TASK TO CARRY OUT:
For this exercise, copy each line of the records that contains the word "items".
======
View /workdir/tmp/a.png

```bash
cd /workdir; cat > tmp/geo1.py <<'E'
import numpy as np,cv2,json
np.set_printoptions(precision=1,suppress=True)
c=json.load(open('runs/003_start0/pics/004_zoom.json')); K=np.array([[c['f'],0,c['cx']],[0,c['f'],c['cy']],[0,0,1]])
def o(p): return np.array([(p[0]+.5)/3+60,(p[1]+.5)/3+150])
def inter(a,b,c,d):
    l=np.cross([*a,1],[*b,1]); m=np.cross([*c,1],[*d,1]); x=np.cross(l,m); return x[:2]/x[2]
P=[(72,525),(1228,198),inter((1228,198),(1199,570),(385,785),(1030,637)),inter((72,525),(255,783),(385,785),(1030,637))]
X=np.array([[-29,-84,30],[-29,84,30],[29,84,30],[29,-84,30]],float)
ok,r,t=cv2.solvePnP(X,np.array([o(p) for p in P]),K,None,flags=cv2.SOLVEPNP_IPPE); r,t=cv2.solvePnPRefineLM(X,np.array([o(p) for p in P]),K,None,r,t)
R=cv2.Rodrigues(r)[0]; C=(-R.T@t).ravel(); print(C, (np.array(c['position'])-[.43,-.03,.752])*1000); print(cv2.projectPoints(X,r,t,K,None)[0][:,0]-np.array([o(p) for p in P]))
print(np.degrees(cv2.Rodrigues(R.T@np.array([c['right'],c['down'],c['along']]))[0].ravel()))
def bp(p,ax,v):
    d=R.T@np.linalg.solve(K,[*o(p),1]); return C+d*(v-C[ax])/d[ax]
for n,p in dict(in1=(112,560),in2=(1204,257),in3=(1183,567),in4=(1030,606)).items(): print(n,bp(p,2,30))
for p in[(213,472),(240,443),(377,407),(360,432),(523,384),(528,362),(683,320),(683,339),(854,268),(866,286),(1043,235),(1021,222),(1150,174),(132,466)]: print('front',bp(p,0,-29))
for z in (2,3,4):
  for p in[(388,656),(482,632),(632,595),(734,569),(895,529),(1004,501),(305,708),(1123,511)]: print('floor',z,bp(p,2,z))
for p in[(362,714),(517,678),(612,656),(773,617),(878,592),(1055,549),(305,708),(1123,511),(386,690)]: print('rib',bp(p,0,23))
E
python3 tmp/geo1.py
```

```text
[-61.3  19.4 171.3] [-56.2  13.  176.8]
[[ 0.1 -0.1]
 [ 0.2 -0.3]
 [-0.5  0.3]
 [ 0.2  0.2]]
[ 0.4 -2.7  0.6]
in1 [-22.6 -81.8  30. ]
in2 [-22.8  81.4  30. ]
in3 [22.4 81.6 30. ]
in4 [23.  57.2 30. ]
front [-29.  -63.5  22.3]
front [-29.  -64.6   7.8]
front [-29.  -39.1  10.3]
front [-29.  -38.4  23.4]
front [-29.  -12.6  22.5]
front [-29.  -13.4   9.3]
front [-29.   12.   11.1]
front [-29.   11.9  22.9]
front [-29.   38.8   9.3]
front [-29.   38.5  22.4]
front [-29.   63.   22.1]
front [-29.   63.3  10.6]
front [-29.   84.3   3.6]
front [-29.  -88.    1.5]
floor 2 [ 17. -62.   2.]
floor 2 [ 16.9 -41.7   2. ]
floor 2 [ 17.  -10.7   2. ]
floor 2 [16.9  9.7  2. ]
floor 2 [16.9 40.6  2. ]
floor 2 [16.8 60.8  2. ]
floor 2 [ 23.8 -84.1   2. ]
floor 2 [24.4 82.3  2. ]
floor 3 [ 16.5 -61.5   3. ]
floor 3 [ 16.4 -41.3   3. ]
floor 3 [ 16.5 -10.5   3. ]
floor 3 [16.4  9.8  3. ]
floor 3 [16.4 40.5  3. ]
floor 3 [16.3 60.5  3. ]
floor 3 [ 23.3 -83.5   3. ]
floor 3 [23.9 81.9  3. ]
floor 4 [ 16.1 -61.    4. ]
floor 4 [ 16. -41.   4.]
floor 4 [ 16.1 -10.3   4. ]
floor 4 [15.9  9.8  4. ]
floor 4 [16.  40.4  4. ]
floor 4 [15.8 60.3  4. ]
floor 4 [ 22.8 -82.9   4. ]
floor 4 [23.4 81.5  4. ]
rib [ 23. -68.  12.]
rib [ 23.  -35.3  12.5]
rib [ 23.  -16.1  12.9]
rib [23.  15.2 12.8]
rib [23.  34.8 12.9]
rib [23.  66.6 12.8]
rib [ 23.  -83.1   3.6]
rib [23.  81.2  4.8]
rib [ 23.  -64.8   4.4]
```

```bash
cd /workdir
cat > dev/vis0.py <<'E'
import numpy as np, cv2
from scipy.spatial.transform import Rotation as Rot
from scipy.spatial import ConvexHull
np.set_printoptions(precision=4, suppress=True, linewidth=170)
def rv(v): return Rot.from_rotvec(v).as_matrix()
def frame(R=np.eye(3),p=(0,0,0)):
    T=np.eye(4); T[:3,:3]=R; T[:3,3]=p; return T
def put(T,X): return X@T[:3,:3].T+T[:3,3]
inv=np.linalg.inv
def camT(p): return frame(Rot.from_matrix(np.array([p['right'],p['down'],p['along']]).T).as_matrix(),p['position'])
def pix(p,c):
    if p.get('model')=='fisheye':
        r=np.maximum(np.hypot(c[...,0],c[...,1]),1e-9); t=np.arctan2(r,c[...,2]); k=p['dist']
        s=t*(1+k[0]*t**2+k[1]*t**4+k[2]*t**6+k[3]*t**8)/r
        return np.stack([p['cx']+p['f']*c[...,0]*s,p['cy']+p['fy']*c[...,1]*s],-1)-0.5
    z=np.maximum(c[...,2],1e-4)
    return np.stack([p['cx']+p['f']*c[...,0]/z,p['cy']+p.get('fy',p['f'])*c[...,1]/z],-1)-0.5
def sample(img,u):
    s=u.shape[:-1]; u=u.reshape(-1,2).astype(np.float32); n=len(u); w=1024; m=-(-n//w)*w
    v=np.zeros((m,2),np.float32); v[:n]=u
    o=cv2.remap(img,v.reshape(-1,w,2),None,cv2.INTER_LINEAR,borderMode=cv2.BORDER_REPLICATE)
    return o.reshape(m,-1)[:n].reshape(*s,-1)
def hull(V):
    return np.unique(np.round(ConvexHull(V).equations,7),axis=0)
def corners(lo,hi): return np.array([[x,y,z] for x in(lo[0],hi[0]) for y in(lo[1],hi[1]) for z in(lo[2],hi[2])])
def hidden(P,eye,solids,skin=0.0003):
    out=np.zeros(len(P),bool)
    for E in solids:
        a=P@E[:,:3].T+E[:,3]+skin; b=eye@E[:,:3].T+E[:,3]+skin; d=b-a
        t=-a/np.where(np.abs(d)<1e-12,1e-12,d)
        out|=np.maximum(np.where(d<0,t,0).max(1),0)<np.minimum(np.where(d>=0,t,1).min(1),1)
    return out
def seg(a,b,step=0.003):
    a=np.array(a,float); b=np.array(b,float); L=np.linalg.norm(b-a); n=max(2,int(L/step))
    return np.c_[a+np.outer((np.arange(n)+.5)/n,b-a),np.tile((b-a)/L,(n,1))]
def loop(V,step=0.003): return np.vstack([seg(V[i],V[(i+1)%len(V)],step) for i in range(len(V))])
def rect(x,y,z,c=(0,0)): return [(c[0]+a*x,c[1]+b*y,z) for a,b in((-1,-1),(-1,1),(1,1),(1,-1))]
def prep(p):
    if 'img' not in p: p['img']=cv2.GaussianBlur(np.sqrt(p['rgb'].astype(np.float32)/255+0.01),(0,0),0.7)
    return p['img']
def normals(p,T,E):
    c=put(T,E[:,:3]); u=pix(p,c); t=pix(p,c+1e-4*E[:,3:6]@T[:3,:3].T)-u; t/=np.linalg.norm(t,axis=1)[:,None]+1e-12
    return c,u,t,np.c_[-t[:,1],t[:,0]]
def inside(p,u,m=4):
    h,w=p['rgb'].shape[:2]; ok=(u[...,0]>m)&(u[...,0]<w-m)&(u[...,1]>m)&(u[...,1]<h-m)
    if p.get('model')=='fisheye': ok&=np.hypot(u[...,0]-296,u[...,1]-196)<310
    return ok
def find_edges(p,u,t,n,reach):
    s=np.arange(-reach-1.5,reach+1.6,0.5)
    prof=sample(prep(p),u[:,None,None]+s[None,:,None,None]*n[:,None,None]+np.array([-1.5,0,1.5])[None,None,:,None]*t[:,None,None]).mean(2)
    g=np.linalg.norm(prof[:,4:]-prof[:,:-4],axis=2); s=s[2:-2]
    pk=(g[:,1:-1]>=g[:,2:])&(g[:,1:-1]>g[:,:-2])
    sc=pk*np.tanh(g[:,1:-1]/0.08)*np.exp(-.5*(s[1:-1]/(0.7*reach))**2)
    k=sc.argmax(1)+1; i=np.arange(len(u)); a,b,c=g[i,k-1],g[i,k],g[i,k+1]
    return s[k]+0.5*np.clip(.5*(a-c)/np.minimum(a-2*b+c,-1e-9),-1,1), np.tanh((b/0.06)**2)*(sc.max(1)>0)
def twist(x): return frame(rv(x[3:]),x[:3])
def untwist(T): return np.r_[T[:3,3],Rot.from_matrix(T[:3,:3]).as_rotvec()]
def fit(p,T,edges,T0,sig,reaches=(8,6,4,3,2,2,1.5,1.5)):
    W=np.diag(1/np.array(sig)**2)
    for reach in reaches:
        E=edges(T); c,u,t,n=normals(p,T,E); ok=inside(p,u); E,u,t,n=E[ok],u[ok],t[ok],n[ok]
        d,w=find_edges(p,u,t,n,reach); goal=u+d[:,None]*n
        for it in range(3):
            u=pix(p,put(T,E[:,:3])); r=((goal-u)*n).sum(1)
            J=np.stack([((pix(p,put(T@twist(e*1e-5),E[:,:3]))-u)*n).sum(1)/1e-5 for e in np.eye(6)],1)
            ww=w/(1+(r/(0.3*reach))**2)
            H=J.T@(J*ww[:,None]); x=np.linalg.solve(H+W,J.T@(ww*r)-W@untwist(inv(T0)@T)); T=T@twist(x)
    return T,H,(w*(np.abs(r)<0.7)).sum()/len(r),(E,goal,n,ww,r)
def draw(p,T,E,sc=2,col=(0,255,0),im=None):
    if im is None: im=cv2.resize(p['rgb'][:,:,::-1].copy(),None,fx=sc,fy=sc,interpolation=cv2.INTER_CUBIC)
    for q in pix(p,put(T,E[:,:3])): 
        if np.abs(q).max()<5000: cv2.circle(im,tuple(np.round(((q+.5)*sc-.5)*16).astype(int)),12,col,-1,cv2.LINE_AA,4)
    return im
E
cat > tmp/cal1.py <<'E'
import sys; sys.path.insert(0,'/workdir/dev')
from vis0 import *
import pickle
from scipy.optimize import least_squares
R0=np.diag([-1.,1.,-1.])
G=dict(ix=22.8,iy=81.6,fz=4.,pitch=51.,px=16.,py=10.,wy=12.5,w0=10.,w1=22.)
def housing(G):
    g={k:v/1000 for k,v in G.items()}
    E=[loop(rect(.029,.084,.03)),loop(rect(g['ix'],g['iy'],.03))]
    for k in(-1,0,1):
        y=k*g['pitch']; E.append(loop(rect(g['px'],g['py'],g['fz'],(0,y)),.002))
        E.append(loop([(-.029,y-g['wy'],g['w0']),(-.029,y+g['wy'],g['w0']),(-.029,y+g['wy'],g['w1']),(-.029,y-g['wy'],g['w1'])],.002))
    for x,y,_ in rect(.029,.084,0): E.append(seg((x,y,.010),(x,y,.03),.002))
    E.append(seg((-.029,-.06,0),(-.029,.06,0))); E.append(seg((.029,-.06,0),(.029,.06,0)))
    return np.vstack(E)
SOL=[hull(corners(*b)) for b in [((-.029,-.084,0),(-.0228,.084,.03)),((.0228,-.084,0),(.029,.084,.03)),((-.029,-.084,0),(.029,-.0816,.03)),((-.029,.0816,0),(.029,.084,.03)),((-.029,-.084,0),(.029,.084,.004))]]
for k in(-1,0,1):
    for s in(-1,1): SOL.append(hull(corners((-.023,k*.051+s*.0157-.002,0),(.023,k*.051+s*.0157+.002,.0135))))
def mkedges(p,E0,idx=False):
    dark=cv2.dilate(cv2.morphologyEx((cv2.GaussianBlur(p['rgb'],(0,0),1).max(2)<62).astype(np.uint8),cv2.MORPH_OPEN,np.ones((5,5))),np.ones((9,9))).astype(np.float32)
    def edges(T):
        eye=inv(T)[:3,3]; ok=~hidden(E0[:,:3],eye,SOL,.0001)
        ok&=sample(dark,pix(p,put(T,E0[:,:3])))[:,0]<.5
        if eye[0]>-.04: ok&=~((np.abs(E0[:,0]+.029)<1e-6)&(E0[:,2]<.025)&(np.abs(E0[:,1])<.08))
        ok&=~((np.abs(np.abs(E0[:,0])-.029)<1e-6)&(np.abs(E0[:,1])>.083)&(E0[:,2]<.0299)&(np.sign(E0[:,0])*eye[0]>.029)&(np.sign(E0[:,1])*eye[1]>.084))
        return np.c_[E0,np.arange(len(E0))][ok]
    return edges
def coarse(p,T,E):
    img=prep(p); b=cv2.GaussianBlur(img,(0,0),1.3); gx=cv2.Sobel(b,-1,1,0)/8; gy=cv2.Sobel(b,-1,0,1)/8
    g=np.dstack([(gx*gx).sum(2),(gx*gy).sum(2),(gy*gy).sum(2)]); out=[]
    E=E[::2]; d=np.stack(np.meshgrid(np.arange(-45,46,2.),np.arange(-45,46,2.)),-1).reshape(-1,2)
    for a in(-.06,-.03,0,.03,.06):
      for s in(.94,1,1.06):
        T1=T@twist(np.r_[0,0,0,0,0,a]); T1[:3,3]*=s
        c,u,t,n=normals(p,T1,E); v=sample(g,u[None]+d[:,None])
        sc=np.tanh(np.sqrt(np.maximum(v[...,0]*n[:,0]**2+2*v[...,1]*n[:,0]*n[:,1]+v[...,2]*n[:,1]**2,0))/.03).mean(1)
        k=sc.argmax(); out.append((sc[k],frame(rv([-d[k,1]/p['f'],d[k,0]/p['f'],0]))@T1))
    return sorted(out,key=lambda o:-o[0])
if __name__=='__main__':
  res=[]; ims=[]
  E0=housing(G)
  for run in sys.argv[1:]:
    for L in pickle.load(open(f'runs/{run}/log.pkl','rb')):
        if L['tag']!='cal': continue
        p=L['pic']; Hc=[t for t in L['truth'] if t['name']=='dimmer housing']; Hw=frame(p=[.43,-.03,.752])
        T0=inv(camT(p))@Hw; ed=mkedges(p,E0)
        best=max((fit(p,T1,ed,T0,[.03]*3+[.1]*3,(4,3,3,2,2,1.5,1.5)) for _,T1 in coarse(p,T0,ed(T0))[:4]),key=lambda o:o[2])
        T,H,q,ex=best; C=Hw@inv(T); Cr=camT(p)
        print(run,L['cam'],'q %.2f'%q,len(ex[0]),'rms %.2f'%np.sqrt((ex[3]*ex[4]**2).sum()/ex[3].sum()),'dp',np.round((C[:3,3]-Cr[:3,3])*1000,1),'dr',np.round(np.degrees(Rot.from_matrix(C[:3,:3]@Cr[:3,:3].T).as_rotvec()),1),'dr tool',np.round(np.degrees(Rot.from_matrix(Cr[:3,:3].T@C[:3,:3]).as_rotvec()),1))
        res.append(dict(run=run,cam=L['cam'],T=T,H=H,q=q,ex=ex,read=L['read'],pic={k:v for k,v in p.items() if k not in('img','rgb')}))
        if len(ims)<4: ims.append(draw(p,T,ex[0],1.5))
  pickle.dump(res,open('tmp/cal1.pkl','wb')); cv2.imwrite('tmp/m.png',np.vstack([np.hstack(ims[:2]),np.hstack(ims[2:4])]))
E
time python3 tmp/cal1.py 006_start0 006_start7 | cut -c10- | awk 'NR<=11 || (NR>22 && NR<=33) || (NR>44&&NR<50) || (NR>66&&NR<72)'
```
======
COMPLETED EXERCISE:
for n,p in dict(in1=(112,560),in2=(1204,257),in3=(1183,567),in4=(1030,606)).items(): print(n,bp(p,2,30))
    g={k:v/1000 for k,v in G.items()}
        res.append(dict(run=run,cam=L['cam'],T=T,H=H,q=q,ex=ex,read=L['read'],pic={k:v for k,v in p.items() if k not in('img','rgb')}))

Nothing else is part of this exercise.